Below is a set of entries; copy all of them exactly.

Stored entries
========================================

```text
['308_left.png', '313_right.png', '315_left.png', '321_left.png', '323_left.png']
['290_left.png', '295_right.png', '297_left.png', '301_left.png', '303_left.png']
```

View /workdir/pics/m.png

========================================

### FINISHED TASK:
```text
['308_left.png', '313_right.png', '315_left.png', '321_left.png', '323_left.png']
['290_left.png', '295_right.png', '297_left.png', '301_left.png', '303_left.png']
```

View /workdir/pics/m.png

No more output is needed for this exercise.